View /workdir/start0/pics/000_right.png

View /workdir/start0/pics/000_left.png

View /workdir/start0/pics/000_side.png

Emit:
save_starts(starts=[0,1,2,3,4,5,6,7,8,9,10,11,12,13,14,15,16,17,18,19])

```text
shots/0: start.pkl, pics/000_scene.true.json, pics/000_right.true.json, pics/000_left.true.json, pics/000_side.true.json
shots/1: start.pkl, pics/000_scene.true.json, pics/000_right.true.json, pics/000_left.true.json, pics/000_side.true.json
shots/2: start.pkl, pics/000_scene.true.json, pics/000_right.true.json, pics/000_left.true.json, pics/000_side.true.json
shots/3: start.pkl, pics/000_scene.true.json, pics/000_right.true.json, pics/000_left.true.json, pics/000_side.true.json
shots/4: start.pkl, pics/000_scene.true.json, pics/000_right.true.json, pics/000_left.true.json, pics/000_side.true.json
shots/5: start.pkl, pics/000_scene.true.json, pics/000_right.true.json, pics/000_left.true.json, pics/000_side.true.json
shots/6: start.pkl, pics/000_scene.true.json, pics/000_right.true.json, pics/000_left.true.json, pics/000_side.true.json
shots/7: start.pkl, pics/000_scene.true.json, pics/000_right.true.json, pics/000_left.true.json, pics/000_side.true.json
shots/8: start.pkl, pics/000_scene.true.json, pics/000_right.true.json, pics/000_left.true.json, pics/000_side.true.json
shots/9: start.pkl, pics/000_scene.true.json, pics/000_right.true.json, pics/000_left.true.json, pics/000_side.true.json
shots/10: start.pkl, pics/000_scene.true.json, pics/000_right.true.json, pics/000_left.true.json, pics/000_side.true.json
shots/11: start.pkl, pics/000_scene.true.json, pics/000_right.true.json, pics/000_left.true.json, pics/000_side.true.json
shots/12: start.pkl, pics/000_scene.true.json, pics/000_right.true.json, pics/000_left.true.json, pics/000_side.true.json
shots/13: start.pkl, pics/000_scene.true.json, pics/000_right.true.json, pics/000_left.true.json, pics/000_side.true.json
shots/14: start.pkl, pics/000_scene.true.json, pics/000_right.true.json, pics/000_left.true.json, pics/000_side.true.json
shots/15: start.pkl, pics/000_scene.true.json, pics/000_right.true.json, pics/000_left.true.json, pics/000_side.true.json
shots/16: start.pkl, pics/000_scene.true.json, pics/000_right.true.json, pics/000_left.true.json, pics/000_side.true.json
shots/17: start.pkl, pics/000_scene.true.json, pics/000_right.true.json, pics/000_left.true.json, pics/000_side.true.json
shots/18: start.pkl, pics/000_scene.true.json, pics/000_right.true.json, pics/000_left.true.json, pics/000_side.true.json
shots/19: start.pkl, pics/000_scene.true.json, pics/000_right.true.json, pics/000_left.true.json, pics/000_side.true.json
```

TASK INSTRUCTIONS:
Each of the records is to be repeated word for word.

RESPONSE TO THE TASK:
View /workdir/start0/pics/000_right.png

View /workdir/start0/pics/000_left.png

View /workdir/start0/pics/000_side.png

Emit:
save_starts(starts=[0,1,2,3,4,5,6,7,8,9,10,11,12,13,14,15,16,17,18,19])

```text
shots/0: start.pkl, pics/000_scene.true.json, pics/000_right.true.json, pics/000_left.true.json, pics/000_side.true.json
shots/1: start.pkl, pics/000_scene.true.json, pics/000_right.true.json, pics/000_left.true.json, pics/000_side.true.json
shots/2: start.pkl, pics/000_scene.true.json, pics/000_right.true.json, pics/000_left.true.json, pics/000_side.true.json
shots/3: start.pkl, pics/000_scene.true.json, pics/000_right.true.json, pics/000_left.true.json, pics/000_side.true.json
shots/4: start.pkl, pics/000_scene.true.json, pics/000_right.true.json, pics/000_left.true.json, pics/000_side.true.json
shots/5: start.pkl, pics/000_scene.true.json, pics/000_right.true.json, pics/000_left.true.json, pics/000_side.true.json
shots/6: start.pkl, pics/000_scene.true.json, pics/000_right.true.json, pics/000_left.true.json, pics/000_side.true.json
shots/7: start.pkl, pics/000_scene.true.json, pics/000_right.true.json, pics/000_left.true.json, pics/000_side.true.json
shots/8: start.pkl, pics/000_scene.true.json, pics/000_right.true.json, pics/000_left.true.json, pics/000_side.true.json
shots/9: start.pkl, pics/000_scene.true.json, pics/000_right.true.json, pics/000_left.true.json, pics/000_side.true.json
shots/10: start.pkl, pics/000_scene.true.json, pics/000_right.true.json, pics/000_left.true.json, pics/000_side.true.json
shots/11: start.pkl, pics/000_scene.true.json, pics/000_right.true.json, pics/000_left.true.json, pics/000_side.true.json
shots/12: start.pkl, pics/000_scene.true.json, pics/000_right.true.json, pics/000_left.true.json, pics/000_side.true.json
shots/13: start.pkl, pics/000_scene.true.json, pics/000_right.true.json, pics/000_left.true.json, pics/000_side.true.json
shots/14: start.pkl, pics/000_scene.true.json, pics/000_right.true.json, pics/000_left.true.json, pics/000_side.true.json
shots/15: start.pkl, pics/000_scene.true.json, pics/000_right.true.json, pics/000_left.true.json, pics/000_side.true.json
shots/16: start.pkl, pics/000_scene.true.json, pics/000_right.true.json, pics/000_left.true.json, pics/000_side.true.json
shots/17: start.pkl, pics/000_scene.true.json, pics/000_right.true.json, pics/000_left.true.json, pics/000_side.true.json
shots/18: start.pkl, pics/000_scene.true.json, pics/000_right.true.json, pics/000_left.true.json, pics/000_side.true.json
shots/19: start.pkl, pics/000_scene.true.json, pics/000_right.true.json, pics/000_left.true.json, pics/000_side.true.json
```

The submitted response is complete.